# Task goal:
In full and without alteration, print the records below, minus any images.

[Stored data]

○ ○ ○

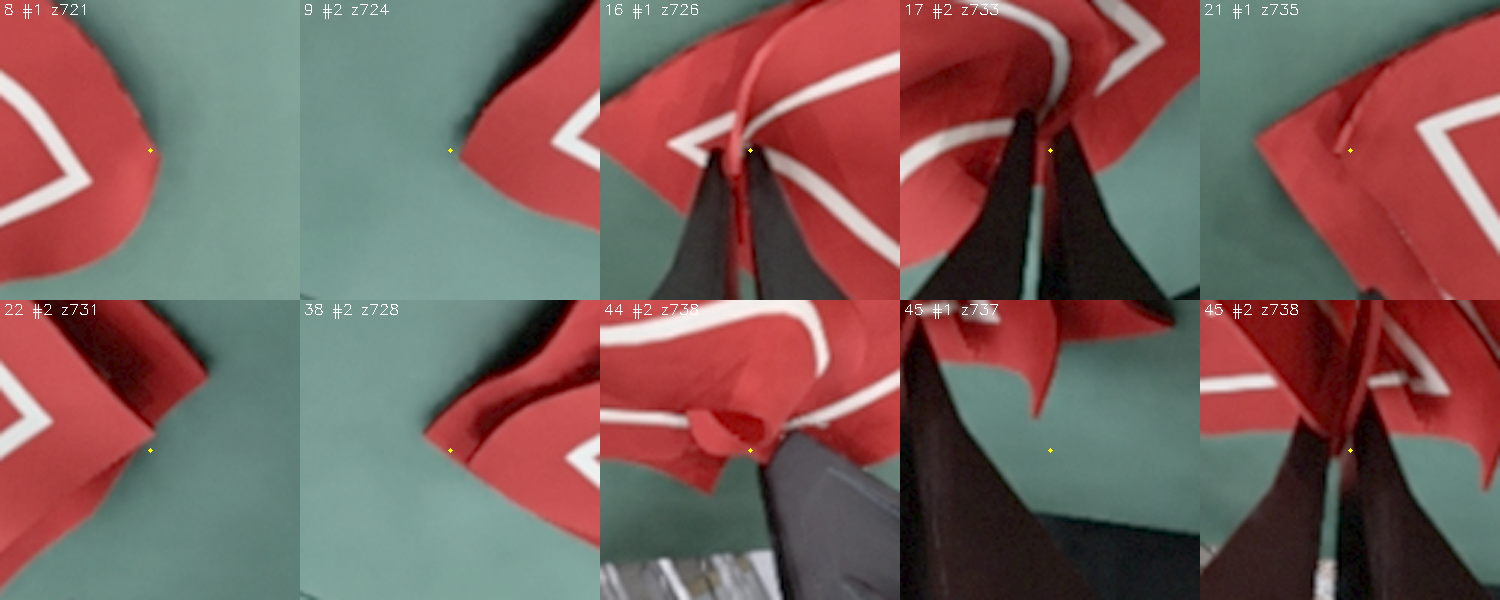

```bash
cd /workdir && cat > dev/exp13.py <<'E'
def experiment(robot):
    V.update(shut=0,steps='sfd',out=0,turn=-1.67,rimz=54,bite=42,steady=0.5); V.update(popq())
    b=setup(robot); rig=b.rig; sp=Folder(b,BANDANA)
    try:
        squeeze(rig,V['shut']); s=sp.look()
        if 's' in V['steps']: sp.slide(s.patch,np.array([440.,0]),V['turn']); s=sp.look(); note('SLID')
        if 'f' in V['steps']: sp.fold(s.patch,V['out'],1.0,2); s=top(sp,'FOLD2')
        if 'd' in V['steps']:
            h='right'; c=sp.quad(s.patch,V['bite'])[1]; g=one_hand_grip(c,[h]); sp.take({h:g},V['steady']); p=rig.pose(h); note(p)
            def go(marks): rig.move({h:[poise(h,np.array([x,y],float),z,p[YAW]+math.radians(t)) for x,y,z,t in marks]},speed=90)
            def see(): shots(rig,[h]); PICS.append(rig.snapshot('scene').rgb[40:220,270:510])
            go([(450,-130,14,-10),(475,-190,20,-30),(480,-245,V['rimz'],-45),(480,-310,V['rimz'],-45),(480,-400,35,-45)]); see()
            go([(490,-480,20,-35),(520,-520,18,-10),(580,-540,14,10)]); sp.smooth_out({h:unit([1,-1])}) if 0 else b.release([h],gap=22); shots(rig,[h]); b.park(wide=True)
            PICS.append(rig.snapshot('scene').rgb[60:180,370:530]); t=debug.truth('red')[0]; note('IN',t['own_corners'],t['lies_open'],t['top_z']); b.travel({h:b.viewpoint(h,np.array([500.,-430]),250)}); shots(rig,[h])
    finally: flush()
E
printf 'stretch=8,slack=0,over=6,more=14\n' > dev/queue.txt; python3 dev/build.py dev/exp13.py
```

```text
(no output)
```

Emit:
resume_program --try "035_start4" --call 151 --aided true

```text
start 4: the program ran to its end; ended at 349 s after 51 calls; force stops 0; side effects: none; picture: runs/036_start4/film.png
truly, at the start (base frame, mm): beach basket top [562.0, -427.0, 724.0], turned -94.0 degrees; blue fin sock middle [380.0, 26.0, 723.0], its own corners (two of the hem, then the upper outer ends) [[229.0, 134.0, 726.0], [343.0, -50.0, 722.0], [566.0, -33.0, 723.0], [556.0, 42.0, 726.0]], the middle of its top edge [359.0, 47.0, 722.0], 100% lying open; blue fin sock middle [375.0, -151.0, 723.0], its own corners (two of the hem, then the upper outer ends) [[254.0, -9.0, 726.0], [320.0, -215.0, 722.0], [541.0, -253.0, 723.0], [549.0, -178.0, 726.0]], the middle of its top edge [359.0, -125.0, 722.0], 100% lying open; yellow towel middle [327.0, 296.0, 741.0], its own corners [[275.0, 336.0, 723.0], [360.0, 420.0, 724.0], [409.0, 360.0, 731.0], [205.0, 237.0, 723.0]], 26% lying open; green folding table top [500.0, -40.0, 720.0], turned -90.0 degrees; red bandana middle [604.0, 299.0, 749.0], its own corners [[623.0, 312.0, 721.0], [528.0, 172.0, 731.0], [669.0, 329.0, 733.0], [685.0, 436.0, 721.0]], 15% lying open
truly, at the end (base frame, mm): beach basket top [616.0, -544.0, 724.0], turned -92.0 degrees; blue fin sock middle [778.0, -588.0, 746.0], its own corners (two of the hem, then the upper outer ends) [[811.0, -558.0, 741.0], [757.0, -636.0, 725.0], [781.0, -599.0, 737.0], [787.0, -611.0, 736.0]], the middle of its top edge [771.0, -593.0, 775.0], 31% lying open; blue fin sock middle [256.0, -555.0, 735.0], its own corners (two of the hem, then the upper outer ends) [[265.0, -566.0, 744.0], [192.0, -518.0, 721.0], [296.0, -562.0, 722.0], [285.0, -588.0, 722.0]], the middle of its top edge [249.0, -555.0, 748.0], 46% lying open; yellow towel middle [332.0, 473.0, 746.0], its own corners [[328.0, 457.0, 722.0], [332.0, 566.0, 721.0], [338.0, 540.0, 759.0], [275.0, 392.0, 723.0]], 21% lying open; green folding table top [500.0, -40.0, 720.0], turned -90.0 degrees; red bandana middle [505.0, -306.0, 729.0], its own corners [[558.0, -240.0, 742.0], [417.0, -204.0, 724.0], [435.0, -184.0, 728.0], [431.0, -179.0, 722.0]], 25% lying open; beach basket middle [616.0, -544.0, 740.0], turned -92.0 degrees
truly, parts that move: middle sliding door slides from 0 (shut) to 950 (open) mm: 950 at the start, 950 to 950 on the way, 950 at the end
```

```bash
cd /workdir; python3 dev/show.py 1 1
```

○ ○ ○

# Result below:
```bash
cd /workdir && cat > dev/exp13.py <<'E'
def experiment(robot):
    V.update(shut=0,steps='sfd',out=0,turn=-1.67,rimz=54,bite=42,steady=0.5); V.update(popq())
    b=setup(robot); rig=b.rig; sp=Folder(b,BANDANA)
    try:
        squeeze(rig,V['shut']); s=sp.look()
        if 's' in V['steps']: sp.slide(s.patch,np.array([440.,0]),V['turn']); s=sp.look(); note('SLID')
        if 'f' in V['steps']: sp.fold(s.patch,V['out'],1.0,2); s=top(sp,'FOLD2')
        if 'd' in V['steps']:
            h='right'; c=sp.quad(s.patch,V['bite'])[1]; g=one_hand_grip(c,[h]); sp.take({h:g},V['steady']); p=rig.pose(h); note(p)
            def go(marks): rig.move({h:[poise(h,np.array([x,y],float),z,p[YAW]+math.radians(t)) for x,y,z,t in marks]},speed=90)
            def see(): shots(rig,[h]); PICS.append(rig.snapshot('scene').rgb[40:220,270:510])
            go([(450,-130,14,-10),(475,-190,20,-30),(480,-245,V['rimz'],-45),(480,-310,V['rimz'],-45),(480,-400,35,-45)]); see()
            go([(490,-480,20,-35),(520,-520,18,-10),(580,-540,14,10)]); sp.smooth_out({h:unit([1,-1])}) if 0 else b.release([h],gap=22); shots(rig,[h]); b.park(wide=True)
            PICS.append(rig.snapshot('scene').rgb[60:180,370:530]); t=debug.truth('red')[0]; note('IN',t['own_corners'],t['lies_open'],t['top_z']); b.travel({h:b.viewpoint(h,np.array([500.,-430]),250)}); shots(rig,[h])
    finally: flush()
E
printf 'stretch=8,slack=0,over=6,more=14\n' > dev/queue.txt; python3 dev/build.py dev/exp13.py
```

```text
(no output)
```

Emit:
resume_program --try "035_start4" --call 151 --aided true

```text
start 4: the program ran to its end; ended at 349 s after 51 calls; force stops 0; side effects: none; picture: runs/036_start4/film.png
truly, at the start (base frame, mm): beach basket top [562.0, -427.0, 724.0], turned -94.0 degrees; blue fin sock middle [380.0, 26.0, 723.0], its own corners (two of the hem, then the upper outer ends) [[229.0, 134.0, 726.0], [343.0, -50.0, 722.0], [566.0, -33.0, 723.0], [556.0, 42.0, 726.0]], the middle of its top edge [359.0, 47.0, 722.0], 100% lying open; blue fin sock middle [375.0, -151.0, 723.0], its own corners (two of the hem, then the upper outer ends) [[254.0, -9.0, 726.0], [320.0, -215.0, 722.0], [541.0, -253.0, 723.0], [549.0, -178.0, 726.0]], the middle of its top edge [359.0, -125.0, 722.0], 100% lying open; yellow towel middle [327.0, 296.0, 741.0], its own corners [[275.0, 336.0, 723.0], [360.0, 420.0, 724.0], [409.0, 360.0, 731.0], [205.0, 237.0, 723.0]], 26% lying open; green folding table top [500.0, -40.0, 720.0], turned -90.0 degrees; red bandana middle [604.0, 299.0, 749.0], its own corners [[623.0, 312.0, 721.0], [528.0, 172.0, 731.0], [669.0, 329.0, 733.0], [685.0, 436.0, 721.0]], 15% lying open
truly, at the end (base frame, mm): beach basket top [616.0, -544.0, 724.0], turned -92.0 degrees; blue fin sock middle [778.0, -588.0, 746.0], its own corners (two of the hem, then the upper outer ends) [[811.0, -558.0, 741.0], [757.0, -636.0, 725.0], [781.0, -599.0, 737.0], [787.0, -611.0, 736.0]], the middle of its top edge [771.0, -593.0, 775.0], 31% lying open; blue fin sock middle [256.0, -555.0, 735.0], its own corners (two of the hem, then the upper outer ends) [[265.0, -566.0, 744.0], [192.0, -518.0, 721.0], [296.0, -562.0, 722.0], [285.0, -588.0, 722.0]], the middle of its top edge [249.0, -555.0, 748.0], 46% lying open; yellow towel middle [332.0, 473.0, 746.0], its own corners [[328.0, 457.0, 722.0], [332.0, 566.0, 721.0], [338.0, 540.0, 759.0], [275.0, 392.0, 723.0]], 21% lying open; green folding table top [500.0, -40.0, 720.0], turned -90.0 degrees; red bandana middle [505.0, -306.0, 729.0], its own corners [[558.0, -240.0, 742.0], [417.0, -204.0, 724.0], [435.0, -184.0, 728.0], [431.0, -179.0, 722.0]], 25% lying open; beach basket middle [616.0, -544.0, 740.0], turned -92.0 degrees
truly, parts that move: middle sliding door slides from 0 (shut) to 950 (open) mm: 950 at the start, 950 to 950 on the way, 950 at the end
```

```bash
cd /workdir; python3 dev/show.py 1 1
```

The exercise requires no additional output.